Tuesday, January 31, 2006

Two recent-ish films. First, Man on Fire, a gutsy film set in Mexico City, in which bodyguard Denzel Washington exacts gruesome revenge on the nasty people who kidnap the little girl in his care. The steering wheel/gaffa tape/fingers/sharp knife scene will have you squirming in your seat, but it's all OK because it's bad guys are getting what they deserve. Worth watching: it has a bit more going for it than the average action thriller. Second, Crash - a thoughtful, well written film that interleaves a day in the lives of several rather different (and in most cases, rather unhappy) characters in LA, with - you've guessed it - a 'collision' of sorts between them. A portrait of a rather dysfunctional city; the American dream in tatters.
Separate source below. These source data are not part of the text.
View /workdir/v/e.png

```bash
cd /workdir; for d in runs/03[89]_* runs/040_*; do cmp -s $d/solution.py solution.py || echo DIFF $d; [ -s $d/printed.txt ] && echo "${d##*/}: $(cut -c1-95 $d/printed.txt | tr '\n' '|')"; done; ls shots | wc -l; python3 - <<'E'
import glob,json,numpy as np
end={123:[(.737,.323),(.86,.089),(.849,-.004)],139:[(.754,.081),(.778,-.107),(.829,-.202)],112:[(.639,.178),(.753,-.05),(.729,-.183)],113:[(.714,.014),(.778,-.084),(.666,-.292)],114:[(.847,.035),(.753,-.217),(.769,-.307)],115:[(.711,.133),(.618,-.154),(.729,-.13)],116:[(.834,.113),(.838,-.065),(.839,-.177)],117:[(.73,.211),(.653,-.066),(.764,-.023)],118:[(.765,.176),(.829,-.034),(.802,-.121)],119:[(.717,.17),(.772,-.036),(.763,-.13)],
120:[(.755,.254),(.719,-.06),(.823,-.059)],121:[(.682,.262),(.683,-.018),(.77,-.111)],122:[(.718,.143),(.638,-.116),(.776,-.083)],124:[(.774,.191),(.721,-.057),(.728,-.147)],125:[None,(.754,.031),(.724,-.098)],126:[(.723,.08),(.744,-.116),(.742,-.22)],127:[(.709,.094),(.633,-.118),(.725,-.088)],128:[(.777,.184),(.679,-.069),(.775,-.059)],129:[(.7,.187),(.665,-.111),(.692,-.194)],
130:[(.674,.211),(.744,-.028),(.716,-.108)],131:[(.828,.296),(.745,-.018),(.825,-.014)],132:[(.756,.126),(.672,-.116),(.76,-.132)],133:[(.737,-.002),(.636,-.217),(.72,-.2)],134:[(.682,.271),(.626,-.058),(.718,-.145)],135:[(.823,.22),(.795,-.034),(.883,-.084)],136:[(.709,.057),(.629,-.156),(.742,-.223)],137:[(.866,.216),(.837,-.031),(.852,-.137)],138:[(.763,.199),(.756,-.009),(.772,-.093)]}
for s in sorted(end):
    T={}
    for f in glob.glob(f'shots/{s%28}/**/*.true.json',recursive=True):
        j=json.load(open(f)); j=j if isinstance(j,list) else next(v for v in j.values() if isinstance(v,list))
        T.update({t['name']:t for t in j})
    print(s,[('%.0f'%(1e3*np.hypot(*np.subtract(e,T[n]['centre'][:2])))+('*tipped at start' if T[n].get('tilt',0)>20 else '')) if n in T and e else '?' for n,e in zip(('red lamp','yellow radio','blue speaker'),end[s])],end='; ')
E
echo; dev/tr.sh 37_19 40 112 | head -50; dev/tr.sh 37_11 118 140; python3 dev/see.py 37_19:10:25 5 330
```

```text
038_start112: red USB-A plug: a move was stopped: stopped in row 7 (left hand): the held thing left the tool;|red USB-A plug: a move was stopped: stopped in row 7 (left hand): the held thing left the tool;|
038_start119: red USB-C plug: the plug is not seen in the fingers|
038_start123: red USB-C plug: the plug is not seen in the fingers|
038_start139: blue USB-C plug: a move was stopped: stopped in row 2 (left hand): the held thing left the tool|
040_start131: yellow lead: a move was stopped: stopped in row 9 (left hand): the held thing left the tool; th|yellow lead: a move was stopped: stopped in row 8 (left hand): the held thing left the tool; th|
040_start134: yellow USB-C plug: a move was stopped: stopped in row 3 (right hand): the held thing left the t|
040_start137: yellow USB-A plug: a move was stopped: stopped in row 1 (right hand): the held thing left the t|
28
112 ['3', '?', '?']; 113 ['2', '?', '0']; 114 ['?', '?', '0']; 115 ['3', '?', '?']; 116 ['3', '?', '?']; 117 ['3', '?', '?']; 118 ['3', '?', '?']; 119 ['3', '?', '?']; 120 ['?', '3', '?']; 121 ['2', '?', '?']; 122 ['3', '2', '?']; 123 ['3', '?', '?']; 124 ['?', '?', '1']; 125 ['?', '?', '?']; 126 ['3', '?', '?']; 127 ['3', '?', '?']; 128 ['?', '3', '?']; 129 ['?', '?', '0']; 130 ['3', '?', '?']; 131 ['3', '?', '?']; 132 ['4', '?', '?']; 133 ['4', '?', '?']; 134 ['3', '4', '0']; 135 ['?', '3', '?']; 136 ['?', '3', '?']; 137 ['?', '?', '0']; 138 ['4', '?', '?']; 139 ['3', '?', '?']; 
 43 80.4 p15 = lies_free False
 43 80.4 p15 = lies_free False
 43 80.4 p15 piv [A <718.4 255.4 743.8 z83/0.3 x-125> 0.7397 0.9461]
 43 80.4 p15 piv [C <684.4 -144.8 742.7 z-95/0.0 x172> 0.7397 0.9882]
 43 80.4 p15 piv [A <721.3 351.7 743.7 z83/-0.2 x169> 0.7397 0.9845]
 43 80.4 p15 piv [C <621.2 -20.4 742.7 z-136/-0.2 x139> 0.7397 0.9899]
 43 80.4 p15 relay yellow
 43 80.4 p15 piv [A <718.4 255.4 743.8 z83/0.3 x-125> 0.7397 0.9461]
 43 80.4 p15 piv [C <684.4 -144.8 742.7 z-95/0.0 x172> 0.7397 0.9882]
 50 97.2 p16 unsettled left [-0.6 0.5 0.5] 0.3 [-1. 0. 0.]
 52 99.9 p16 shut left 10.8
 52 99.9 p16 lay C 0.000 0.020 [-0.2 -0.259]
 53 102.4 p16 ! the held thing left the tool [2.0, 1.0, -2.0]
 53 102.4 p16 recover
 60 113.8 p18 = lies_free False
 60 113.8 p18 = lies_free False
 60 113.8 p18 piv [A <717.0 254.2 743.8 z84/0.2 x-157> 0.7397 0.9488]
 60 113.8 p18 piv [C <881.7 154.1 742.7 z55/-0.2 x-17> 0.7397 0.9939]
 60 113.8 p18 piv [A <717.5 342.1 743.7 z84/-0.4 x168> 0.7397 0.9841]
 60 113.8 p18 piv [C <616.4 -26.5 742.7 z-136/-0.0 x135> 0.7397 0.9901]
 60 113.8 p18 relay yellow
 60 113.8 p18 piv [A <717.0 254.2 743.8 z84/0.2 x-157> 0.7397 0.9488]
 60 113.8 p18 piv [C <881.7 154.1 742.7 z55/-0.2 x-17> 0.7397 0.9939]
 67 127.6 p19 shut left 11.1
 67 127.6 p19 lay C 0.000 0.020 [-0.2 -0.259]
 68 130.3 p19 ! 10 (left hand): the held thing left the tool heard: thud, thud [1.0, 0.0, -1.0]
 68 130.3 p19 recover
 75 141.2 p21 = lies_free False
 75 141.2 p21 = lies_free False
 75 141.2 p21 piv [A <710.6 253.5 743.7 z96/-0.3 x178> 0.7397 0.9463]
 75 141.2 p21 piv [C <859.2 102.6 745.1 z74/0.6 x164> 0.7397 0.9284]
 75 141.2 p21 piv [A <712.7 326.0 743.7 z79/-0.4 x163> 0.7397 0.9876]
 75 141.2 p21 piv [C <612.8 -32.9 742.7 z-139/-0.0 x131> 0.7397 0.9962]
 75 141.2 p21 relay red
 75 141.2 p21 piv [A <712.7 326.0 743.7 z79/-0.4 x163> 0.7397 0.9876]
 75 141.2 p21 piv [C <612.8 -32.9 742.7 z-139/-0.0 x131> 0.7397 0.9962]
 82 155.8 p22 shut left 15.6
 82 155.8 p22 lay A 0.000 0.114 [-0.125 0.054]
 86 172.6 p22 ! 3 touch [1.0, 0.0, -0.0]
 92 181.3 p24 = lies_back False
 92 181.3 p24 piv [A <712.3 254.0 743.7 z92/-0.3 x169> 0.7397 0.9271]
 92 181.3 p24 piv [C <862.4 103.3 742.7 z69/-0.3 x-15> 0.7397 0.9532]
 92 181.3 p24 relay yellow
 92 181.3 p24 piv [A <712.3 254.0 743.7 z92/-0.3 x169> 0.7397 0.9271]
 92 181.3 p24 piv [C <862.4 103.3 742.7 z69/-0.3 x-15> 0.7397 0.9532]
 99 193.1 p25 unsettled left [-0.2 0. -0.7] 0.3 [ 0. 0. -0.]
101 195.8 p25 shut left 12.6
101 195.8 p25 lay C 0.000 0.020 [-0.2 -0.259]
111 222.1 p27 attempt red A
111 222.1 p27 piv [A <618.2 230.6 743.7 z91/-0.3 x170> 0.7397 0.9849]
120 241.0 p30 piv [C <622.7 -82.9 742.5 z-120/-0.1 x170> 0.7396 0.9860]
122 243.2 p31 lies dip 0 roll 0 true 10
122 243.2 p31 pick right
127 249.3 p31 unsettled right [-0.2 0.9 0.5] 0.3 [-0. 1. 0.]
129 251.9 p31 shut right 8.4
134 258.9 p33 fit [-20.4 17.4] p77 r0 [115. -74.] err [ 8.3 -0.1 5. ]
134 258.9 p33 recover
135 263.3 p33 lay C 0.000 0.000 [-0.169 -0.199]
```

Football was cancelled last night so I consoled myself with a glass of Touchstone Merlot 2004 from Vintage Roots. It's an organic Chilean Merlot made by Alvaro Espinoza of VOE, and it has a bit more spicy structure to it than many Chilean reds, alongside the trademark sweet, pure blackcurrant and plum fruit. Good value for £5.75. I have a question, though: why is it that Chilean wines taste so Chilean? Much more so than Australian wines taste Australian (although some Aussie wines are instantly recognizable when tasted blind as Australian, some aren't. Almost all Chilean red wines are instantly recognizable as Chilean). Does this make sense?